The debtor filed a Chapter 7 petition on July 26, 2011. The case was determined to be a “no asset” case, so no proofs of claim were requested from the creditors. The trustee was not able to find any nonexempt assets to liquidate and filed a “no distribution” report with the court. No creditor objected to the trustee’s report. The court ordered a discharge and closed the case. Since the case was a “no-asset, no-bar-date-case,” Sullivan, mem. at 1, any dischargeable debt was discharged by the court’s order, whether or not the debt was included in the schedules or the creditor received notice of the case. See 11 U.S.C. § 727(b).

At some point after the discharge and closing of the case, the debtor moved to reopen on the grounds that the schedules did not include one or more creditors and needed to be amended. Since the discharge affected all creditors, not just the ones listed on the schedules, the court held that amending the schedules was not necessary. The court noted that a procedure exists for creditors who did not have the opportunity to object to discharge, but it held that amending the schedules would not address that issue.

If a debt might not be dischargeable on certain grounds, a creditor who did not receive notice of the bankruptcy case in time to file a proof of claim may still object to discharge, even after a case is closed. 11 U.S.C. § 523(a)(3)(B). This applies to debts arising from false statements, false pretenses, or excess consumer goods purchased shortly before filing for bankruptcy, under § 523(a)(2); fraud, embezzlement, or larceny under § 523(a)(4); or “willful or malicious injury by the debtor” under § 523(a)(6).
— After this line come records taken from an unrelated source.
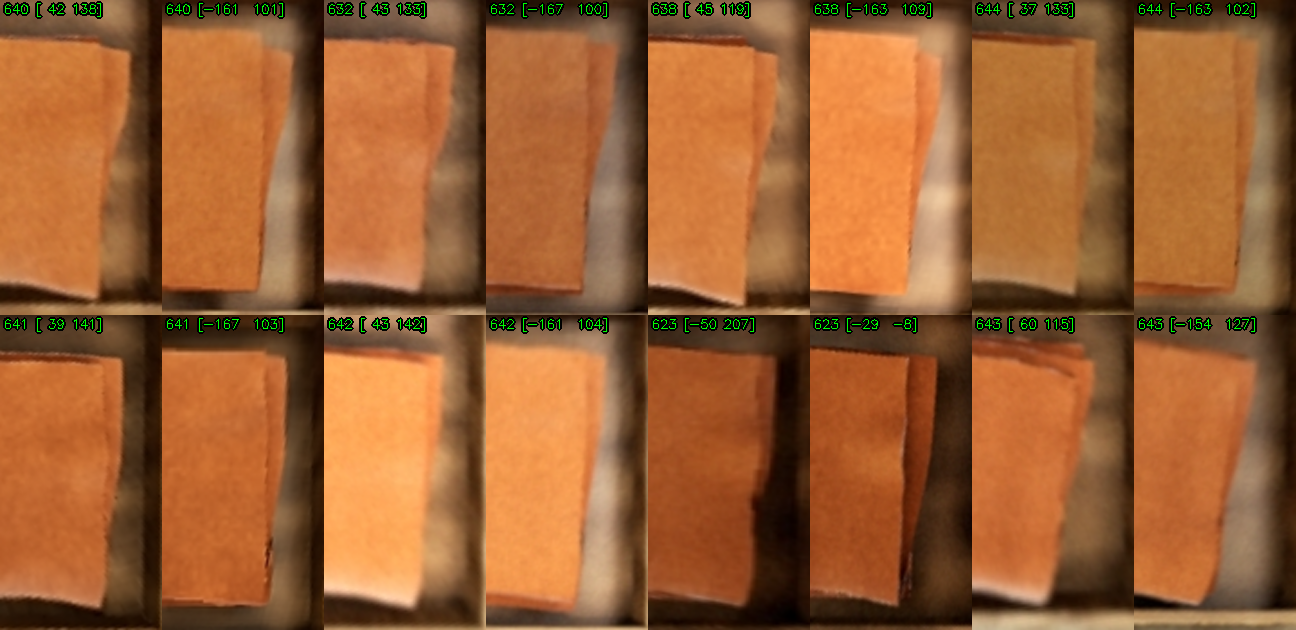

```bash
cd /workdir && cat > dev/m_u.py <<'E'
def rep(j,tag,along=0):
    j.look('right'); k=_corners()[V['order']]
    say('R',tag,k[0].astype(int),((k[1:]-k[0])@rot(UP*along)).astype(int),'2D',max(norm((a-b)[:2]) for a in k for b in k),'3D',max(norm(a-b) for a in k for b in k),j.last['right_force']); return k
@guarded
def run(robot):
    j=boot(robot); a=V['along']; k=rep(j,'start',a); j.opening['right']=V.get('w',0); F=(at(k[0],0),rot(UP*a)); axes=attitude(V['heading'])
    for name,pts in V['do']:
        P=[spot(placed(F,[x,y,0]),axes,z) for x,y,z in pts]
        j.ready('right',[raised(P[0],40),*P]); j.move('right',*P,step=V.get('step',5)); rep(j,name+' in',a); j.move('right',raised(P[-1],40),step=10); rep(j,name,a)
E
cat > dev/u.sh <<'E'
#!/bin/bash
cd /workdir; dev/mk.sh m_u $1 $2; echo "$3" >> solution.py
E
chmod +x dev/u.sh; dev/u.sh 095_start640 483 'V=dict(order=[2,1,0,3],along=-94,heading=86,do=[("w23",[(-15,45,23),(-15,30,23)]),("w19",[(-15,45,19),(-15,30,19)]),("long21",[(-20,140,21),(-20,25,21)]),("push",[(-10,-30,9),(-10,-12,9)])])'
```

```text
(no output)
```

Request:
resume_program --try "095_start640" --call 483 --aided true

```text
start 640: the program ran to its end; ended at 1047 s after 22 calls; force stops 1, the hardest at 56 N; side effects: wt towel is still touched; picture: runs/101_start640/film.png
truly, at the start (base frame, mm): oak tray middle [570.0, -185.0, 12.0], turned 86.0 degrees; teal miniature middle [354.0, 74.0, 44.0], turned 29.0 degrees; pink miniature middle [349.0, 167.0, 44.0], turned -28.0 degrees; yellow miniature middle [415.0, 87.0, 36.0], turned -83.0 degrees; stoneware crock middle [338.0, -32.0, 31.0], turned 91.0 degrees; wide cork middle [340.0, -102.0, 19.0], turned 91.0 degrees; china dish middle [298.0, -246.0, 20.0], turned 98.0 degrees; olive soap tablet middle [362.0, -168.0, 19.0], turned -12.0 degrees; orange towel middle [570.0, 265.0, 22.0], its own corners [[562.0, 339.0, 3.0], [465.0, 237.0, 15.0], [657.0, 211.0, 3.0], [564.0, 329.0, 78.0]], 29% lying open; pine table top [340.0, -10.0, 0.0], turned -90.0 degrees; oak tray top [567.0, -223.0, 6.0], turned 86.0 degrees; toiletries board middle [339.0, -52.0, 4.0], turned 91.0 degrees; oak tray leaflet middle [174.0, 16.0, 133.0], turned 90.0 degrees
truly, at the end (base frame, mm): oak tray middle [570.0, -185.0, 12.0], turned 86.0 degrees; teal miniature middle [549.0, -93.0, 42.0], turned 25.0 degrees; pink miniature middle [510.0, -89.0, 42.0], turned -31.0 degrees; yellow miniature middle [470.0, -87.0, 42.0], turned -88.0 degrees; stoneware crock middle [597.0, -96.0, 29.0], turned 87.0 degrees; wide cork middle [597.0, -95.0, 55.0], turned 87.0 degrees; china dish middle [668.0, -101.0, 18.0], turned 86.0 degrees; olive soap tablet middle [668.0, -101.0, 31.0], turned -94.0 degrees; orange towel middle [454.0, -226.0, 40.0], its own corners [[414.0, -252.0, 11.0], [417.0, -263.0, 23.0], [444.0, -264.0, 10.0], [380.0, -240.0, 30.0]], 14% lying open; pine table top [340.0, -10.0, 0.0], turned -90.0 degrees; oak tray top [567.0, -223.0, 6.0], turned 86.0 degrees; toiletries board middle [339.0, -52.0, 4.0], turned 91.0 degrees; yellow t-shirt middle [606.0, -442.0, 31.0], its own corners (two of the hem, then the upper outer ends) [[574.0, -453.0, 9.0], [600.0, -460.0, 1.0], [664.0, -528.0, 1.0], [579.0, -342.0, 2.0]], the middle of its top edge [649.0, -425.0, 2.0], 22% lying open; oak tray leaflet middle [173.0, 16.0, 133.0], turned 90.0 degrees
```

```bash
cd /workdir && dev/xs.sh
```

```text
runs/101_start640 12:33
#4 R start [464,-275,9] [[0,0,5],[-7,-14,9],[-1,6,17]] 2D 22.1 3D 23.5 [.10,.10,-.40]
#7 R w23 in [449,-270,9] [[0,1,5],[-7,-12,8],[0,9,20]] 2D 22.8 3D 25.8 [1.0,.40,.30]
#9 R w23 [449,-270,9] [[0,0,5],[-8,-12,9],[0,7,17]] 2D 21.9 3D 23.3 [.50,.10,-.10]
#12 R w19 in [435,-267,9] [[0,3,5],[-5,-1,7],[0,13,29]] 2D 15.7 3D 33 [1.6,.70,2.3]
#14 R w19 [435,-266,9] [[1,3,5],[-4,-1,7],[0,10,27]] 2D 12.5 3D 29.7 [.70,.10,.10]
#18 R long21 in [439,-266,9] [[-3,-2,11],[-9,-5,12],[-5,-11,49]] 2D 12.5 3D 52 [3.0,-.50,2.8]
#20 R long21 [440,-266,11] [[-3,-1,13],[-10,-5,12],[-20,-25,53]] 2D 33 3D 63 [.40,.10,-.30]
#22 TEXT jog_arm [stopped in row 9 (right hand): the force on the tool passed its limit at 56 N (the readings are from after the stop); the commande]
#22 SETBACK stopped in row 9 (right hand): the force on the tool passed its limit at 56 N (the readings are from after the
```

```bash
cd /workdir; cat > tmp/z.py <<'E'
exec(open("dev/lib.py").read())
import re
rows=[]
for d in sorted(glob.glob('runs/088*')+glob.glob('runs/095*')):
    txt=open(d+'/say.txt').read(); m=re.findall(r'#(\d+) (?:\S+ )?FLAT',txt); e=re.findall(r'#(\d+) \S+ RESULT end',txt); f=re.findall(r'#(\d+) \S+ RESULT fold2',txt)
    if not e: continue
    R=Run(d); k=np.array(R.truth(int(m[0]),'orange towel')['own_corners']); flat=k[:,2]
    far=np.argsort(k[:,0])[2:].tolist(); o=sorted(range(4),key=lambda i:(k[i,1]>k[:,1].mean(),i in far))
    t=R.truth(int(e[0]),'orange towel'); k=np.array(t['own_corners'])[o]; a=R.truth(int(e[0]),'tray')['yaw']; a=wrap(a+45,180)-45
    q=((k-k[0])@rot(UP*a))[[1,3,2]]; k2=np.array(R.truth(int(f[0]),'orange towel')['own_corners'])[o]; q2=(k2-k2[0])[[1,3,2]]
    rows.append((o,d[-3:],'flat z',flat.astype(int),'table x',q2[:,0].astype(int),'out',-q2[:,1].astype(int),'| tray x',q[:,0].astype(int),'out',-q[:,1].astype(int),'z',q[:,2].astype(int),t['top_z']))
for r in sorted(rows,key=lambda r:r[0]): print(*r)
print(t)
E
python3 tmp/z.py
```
The creditor must file an adversary proceeding to obtain a ruling on whether the debt is subject to discharge. The court must first determine whether the creditor received adequate notice of the bankruptcy case to give them the opportunity to file a proof of claim. Fed. R. Bankr. P. 4007(c). Then, the court may consider whether the debt is excepted from discharge under §§ 523(a)(2), (4), or (6). The court in Sullivan reopened the case in order to allow the omitted creditors to file adversary proceedings under § 523(a)(3)(B).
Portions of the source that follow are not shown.